Allen voran natürlich Samsung, die als Kooperationspartner von Oculus VR einiges an Knowhow bekommen haben und somit wohl eine der beeindruckenderen Smartphone-VR-Brillen präsentieren dürften. Weniger beeindruckend hingegen ist der Preis, hier dürfte Samsung ganz schnell fast alle potentiellen Kunden verlieren.
 


 

Nun rückt auch Carl Zeiss nach.
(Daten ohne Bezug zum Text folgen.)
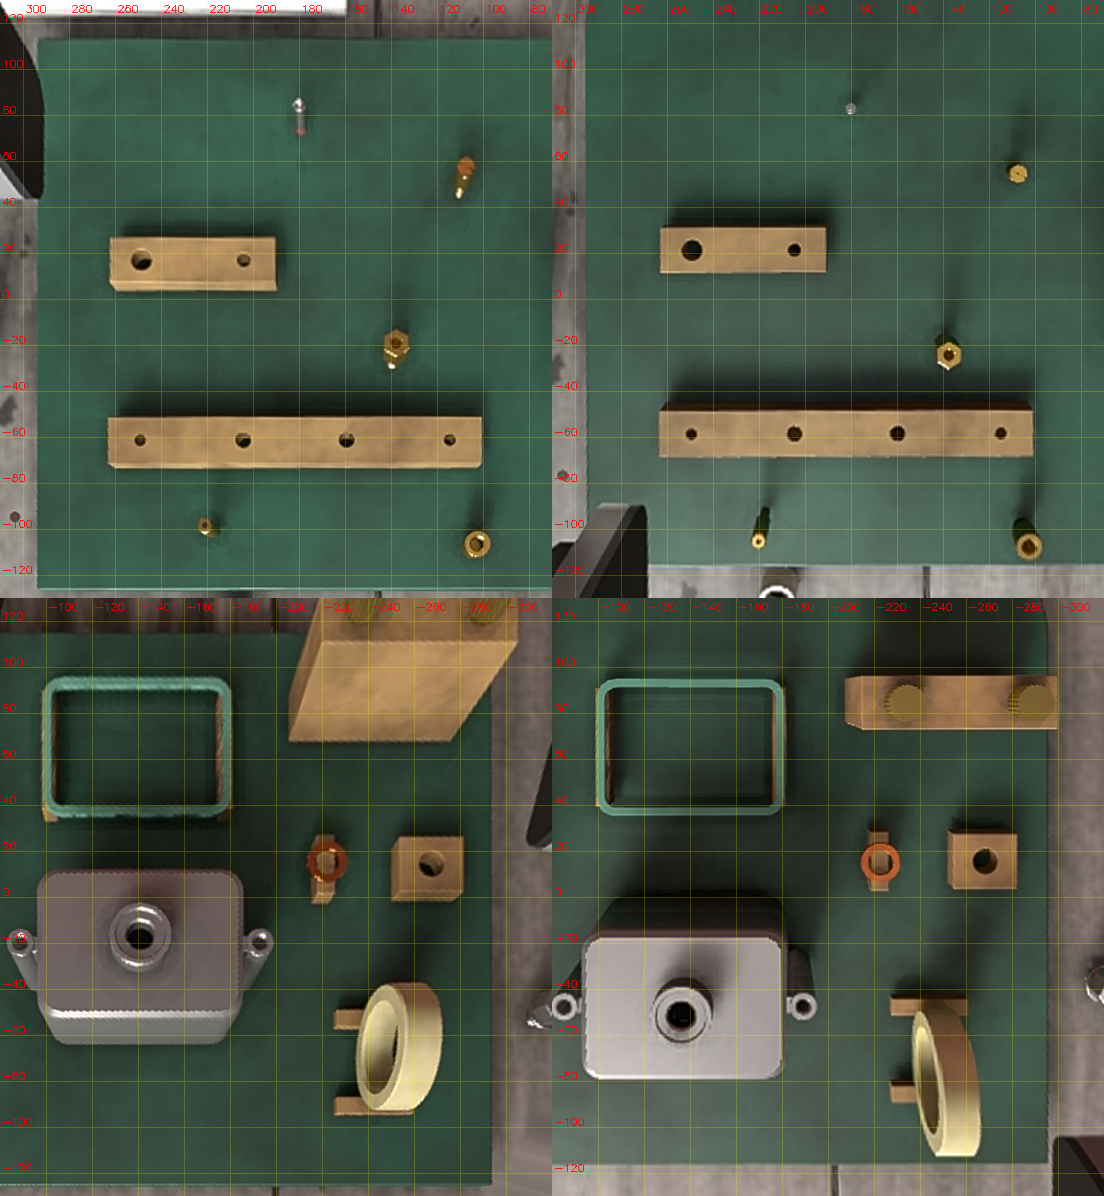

Deren Cinemizer OLED hatte einen schweren Stand, erschien doch just direkt nach dem Release der Cinemizer der erste Testballon von Oculus Rift. Die Videobrille von Zeiss konnte absolut nicht mithalten, zumal selbst der später noch angebotene Headtracker keine ausreichende Immersion schaffen konnte. Was auch am begrenzten Blickfeld der Cinemizer lag: Wer durch die Zeiss-Brille schaut, hat einen Fernseher mit viel schwarz vor den Augen. Mäusekino. Die Rift hingegen schließt das gesamte Sichtfeld ein, man taucht in einer anderen Welt ab anstatt sie nur aus der Entfernung anzusehen.
 

Nun kommen wir zur Performance – Zeiss und Samsung setzen auf Smartphones. Auch um die Integration eines Displays und eine Verbindung zum PC zu sparen. Nun haben Smartphones jetzt viele tolle Eigenschaften, beachtliche Grafikleistung gehört aber nicht dazu. Klar, auch grafisch abgespeckte Spiele und VR-Anwendungen können Spaß machen. Aber wenn da ein PC ganze Universen fotorealistisch rendert, dann will niemand untexturierte Polygone. Vor allem nicht, wenn die Smartphone-Lösung doppelt so teuer ist wie die Oculus Rift.